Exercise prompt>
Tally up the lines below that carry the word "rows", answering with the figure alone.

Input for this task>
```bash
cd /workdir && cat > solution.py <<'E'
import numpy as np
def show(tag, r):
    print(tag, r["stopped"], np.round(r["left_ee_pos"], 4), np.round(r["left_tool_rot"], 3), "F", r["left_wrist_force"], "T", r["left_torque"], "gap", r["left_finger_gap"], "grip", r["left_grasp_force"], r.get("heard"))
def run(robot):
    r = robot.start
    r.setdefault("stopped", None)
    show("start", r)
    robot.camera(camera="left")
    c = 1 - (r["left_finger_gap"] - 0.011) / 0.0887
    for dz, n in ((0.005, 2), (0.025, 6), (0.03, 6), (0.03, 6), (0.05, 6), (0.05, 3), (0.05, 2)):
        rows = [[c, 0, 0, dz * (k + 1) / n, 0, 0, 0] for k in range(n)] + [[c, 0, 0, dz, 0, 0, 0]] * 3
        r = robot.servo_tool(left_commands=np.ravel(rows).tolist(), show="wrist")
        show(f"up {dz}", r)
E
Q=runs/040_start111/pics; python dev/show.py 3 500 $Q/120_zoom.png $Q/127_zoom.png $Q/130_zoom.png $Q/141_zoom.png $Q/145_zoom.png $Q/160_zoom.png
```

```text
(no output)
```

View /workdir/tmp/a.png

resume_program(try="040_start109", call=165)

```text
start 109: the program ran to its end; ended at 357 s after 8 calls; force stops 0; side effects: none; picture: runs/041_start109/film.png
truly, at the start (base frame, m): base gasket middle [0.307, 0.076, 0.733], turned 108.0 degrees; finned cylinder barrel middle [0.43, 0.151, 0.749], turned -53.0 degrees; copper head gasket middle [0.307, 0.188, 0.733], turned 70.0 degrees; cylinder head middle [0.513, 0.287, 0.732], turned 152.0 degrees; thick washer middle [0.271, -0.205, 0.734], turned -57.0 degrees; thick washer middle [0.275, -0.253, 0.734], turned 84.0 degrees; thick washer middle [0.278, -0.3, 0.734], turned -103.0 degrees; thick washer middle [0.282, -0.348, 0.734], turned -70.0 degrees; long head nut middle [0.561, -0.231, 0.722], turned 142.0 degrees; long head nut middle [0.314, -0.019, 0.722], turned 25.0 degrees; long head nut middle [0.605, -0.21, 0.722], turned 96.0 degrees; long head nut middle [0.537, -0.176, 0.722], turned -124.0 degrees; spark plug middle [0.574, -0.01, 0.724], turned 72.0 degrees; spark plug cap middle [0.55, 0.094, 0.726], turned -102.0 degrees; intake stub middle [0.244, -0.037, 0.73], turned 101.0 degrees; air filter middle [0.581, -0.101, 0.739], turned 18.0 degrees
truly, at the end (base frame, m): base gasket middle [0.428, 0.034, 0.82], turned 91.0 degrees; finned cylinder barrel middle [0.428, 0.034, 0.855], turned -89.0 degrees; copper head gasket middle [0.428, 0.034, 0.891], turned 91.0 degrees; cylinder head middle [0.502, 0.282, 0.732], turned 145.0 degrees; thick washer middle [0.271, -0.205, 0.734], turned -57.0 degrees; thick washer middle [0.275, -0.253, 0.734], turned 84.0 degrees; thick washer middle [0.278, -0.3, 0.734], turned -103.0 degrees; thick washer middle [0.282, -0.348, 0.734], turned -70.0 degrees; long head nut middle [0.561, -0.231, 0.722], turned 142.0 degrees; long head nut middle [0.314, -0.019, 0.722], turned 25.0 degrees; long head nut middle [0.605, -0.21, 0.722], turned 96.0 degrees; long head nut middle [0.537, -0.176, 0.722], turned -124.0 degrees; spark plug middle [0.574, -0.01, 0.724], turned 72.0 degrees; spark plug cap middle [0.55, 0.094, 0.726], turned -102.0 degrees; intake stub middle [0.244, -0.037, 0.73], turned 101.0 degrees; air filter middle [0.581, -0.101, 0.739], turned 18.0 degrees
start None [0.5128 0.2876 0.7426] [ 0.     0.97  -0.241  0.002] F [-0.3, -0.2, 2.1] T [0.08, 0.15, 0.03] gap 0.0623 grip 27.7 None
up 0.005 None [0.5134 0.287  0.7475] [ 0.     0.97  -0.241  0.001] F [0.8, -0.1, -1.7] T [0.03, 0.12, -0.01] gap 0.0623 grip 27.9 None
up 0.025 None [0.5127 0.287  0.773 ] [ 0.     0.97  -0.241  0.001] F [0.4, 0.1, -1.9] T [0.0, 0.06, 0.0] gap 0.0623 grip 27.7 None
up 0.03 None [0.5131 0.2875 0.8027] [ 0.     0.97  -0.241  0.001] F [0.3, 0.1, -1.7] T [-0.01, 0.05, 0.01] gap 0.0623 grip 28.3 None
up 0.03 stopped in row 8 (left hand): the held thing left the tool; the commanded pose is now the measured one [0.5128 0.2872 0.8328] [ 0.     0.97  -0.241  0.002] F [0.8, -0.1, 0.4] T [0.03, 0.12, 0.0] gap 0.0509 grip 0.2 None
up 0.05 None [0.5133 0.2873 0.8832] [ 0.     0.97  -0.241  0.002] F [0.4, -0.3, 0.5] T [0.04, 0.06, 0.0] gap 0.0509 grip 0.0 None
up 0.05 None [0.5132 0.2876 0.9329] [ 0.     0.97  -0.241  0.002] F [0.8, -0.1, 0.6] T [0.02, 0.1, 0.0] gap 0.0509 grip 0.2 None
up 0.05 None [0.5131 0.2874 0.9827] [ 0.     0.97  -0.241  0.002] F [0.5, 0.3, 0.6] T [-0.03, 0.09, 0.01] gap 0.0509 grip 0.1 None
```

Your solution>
2